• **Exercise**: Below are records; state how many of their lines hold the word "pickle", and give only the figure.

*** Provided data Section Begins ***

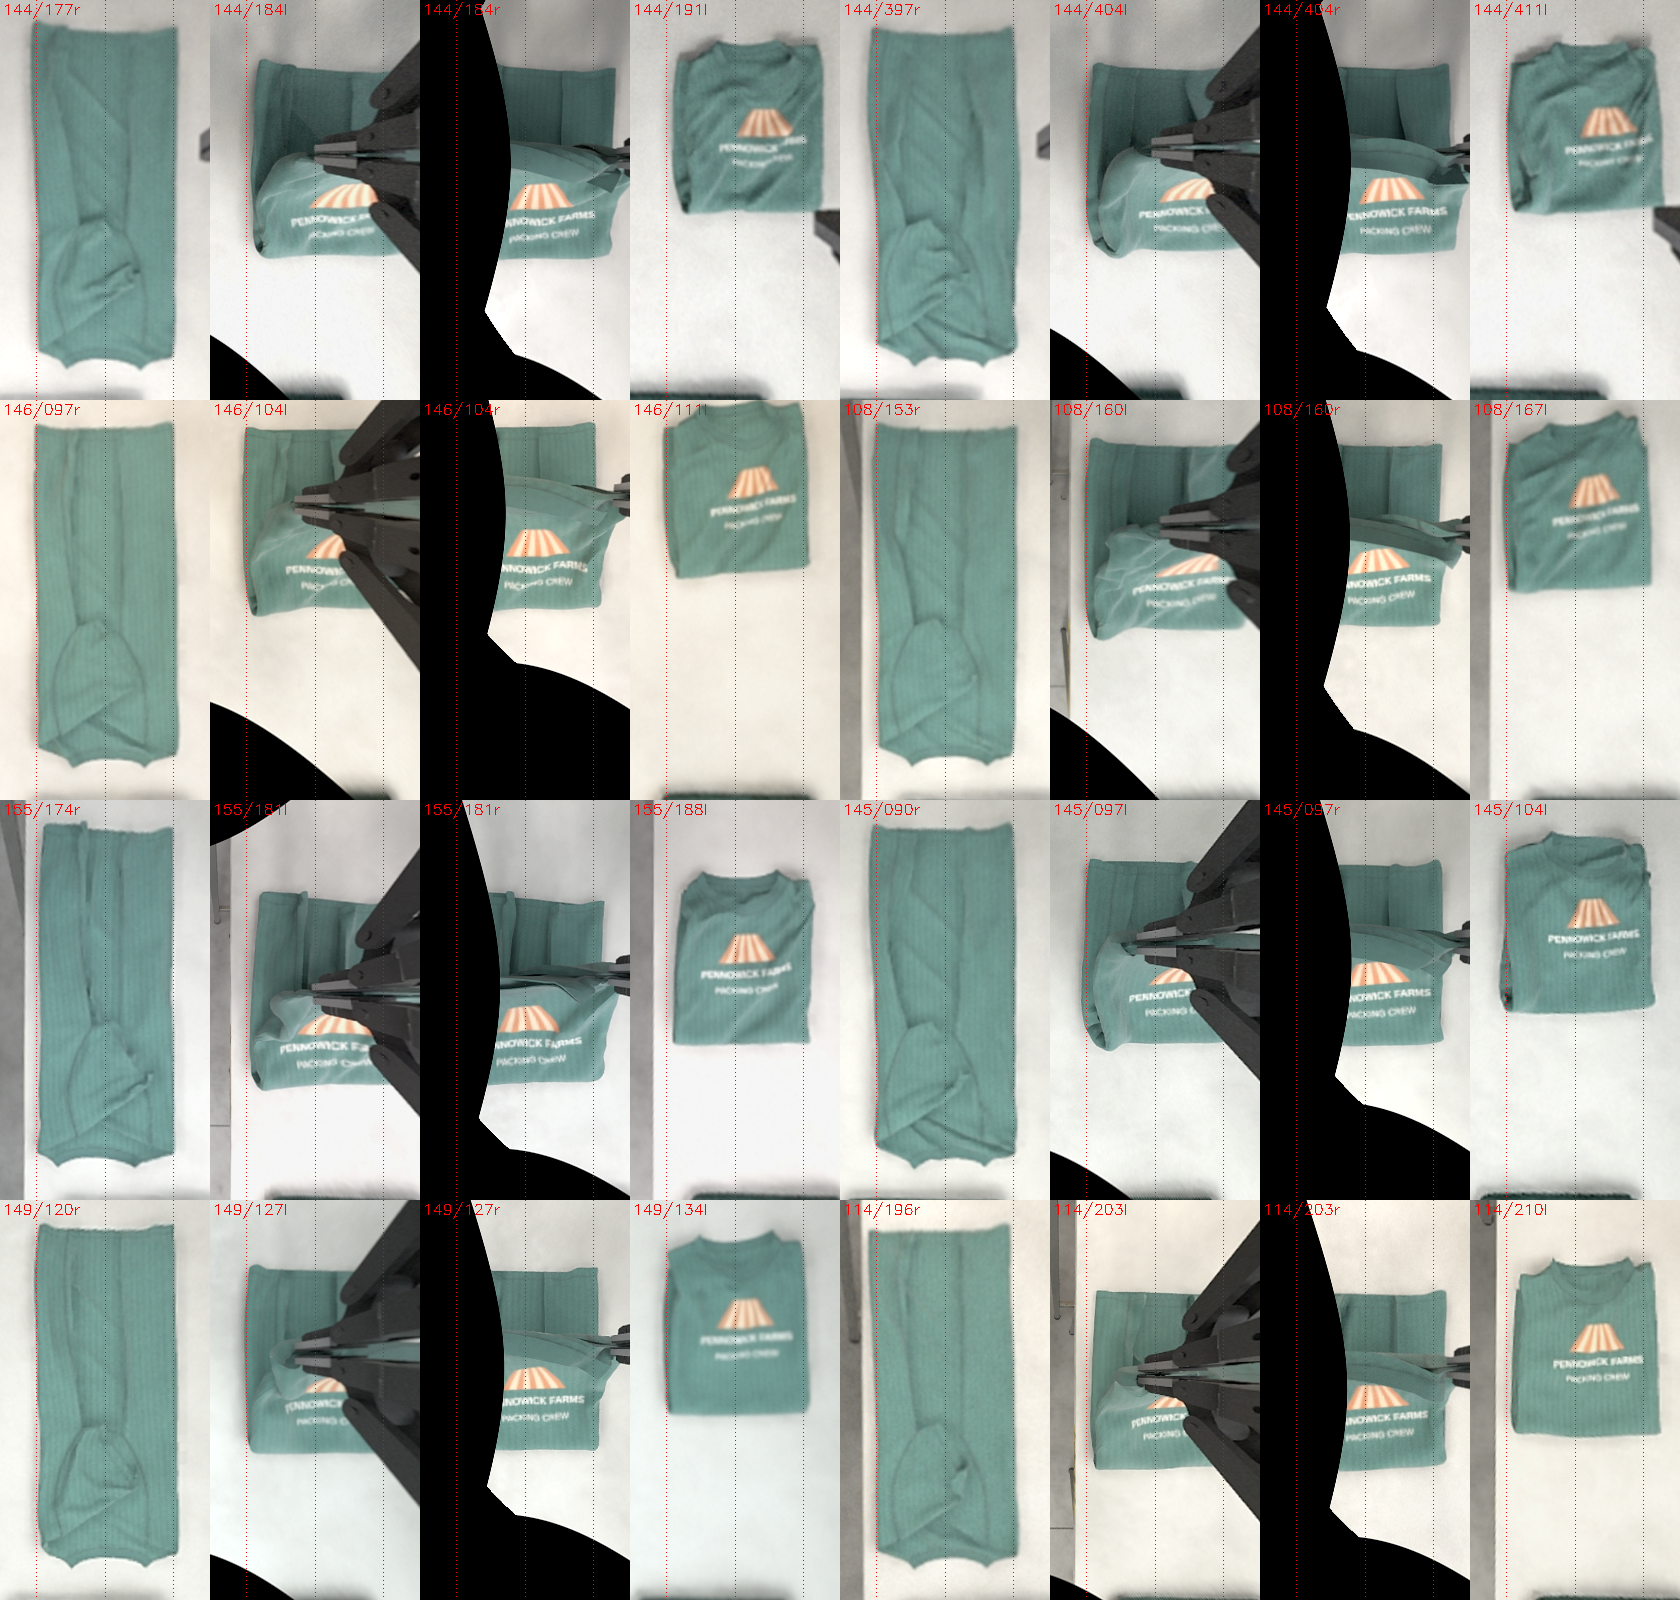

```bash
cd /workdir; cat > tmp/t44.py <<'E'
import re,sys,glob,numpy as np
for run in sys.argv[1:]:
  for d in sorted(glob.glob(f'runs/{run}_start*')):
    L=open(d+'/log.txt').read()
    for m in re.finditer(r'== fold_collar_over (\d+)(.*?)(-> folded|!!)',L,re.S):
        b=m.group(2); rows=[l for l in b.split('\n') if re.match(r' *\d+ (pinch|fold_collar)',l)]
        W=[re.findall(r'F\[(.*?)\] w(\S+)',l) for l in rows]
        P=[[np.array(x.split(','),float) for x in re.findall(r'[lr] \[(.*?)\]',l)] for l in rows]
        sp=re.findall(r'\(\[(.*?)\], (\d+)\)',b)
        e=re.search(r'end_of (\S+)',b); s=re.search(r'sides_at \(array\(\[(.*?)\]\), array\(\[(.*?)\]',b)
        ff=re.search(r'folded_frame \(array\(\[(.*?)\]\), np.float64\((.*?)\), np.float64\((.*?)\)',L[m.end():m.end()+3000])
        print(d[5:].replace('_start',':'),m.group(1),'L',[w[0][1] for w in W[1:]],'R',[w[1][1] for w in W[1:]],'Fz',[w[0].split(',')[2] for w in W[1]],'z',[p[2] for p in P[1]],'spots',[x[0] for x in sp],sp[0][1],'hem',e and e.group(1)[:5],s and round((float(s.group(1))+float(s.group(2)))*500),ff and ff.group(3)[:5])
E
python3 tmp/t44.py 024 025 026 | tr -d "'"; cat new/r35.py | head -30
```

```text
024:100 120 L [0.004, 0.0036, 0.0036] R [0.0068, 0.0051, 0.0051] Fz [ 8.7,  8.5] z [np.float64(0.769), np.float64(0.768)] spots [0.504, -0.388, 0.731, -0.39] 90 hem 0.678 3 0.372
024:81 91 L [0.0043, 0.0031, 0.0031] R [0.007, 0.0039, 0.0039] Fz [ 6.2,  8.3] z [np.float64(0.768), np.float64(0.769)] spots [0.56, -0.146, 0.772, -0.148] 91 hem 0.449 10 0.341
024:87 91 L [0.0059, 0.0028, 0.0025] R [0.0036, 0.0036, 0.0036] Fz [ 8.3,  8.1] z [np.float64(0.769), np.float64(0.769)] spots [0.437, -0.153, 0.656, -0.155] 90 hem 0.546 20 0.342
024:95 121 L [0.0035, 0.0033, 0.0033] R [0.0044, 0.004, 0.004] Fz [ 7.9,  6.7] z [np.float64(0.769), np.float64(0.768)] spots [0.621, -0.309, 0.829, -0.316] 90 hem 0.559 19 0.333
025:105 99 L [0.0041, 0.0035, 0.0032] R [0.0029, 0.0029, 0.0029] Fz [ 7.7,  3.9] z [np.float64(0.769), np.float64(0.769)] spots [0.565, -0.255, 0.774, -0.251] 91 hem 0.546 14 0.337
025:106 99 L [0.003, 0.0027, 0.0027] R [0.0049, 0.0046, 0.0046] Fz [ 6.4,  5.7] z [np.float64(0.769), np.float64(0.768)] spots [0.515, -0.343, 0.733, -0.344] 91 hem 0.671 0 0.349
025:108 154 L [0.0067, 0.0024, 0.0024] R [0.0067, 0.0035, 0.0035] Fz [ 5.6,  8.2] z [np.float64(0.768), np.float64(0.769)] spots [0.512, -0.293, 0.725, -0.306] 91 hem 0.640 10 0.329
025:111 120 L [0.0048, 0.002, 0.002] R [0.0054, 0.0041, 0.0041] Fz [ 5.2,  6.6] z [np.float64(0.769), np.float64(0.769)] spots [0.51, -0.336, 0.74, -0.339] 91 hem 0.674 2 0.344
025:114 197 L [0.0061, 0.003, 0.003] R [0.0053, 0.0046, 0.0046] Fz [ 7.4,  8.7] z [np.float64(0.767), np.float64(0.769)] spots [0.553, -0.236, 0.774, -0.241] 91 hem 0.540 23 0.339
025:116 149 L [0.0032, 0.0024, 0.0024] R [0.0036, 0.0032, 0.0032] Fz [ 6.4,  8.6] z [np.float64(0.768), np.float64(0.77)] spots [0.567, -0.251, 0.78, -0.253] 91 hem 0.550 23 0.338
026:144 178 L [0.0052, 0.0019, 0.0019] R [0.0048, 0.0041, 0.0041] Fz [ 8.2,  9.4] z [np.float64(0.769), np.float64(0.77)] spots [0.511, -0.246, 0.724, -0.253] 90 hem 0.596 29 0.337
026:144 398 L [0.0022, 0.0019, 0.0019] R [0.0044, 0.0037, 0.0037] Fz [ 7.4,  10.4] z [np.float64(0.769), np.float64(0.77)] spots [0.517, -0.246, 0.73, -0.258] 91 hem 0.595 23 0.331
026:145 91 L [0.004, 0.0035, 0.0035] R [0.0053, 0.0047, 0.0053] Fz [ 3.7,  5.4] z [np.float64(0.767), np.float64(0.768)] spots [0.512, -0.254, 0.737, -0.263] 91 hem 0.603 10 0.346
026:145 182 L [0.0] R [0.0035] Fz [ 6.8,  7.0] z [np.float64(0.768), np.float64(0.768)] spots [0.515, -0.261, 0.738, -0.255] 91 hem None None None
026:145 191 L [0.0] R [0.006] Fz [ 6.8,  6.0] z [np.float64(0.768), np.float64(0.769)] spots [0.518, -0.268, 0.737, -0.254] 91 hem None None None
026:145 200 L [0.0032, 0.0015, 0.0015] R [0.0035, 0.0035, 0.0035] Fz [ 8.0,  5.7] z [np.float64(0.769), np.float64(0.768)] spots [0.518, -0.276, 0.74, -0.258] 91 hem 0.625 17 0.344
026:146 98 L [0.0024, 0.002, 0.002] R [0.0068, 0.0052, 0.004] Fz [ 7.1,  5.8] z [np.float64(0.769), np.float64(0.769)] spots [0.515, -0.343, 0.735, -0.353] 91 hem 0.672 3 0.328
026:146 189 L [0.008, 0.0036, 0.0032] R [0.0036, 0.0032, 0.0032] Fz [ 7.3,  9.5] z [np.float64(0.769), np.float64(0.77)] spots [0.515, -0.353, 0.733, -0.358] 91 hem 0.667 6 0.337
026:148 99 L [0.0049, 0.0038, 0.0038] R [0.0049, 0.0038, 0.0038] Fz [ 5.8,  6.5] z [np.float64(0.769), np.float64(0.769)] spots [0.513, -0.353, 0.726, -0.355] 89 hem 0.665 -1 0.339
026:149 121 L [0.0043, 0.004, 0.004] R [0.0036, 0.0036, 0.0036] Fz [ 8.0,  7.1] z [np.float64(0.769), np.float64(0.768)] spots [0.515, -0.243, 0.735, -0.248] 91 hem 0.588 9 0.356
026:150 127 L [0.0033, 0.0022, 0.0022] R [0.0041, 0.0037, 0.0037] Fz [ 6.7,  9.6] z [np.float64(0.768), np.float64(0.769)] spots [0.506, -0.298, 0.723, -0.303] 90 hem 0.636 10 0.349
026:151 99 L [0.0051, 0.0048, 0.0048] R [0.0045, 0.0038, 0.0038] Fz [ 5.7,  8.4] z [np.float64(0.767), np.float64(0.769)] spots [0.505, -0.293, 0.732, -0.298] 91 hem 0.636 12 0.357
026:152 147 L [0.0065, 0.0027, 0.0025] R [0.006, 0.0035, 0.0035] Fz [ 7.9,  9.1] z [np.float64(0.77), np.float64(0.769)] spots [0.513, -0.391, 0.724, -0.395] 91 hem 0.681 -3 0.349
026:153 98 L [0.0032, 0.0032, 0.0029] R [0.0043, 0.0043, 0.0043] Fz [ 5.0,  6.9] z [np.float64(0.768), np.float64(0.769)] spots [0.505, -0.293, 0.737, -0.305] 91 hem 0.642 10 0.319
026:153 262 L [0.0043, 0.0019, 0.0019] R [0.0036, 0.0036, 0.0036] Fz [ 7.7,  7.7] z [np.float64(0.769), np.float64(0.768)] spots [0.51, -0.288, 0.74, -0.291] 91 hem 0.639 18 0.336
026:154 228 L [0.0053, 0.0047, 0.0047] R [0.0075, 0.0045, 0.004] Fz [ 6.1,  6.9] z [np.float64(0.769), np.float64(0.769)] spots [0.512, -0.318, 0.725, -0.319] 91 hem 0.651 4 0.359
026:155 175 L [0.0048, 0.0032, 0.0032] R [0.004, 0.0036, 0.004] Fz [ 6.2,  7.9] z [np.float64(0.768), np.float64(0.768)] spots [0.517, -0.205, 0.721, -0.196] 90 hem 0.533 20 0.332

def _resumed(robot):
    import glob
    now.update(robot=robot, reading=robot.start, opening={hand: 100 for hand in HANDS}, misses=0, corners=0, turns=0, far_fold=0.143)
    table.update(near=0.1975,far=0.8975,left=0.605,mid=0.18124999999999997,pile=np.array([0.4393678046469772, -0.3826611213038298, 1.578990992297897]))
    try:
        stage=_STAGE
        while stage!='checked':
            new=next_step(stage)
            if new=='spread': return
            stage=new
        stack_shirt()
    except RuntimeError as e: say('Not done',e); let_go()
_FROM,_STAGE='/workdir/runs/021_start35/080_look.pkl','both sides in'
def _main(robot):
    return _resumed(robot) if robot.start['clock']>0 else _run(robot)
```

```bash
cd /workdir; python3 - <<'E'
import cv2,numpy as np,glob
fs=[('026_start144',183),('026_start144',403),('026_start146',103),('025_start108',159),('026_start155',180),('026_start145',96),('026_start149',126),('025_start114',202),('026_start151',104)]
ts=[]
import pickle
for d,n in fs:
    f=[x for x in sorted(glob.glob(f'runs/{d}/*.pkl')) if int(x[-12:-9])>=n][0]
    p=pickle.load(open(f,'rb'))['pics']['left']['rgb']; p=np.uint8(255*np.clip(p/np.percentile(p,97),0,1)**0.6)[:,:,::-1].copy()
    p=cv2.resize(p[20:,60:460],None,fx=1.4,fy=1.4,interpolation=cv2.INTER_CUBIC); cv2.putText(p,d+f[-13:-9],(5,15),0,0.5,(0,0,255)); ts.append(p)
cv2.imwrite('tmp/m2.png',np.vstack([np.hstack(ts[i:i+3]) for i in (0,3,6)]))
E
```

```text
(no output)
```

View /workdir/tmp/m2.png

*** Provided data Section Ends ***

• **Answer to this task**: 2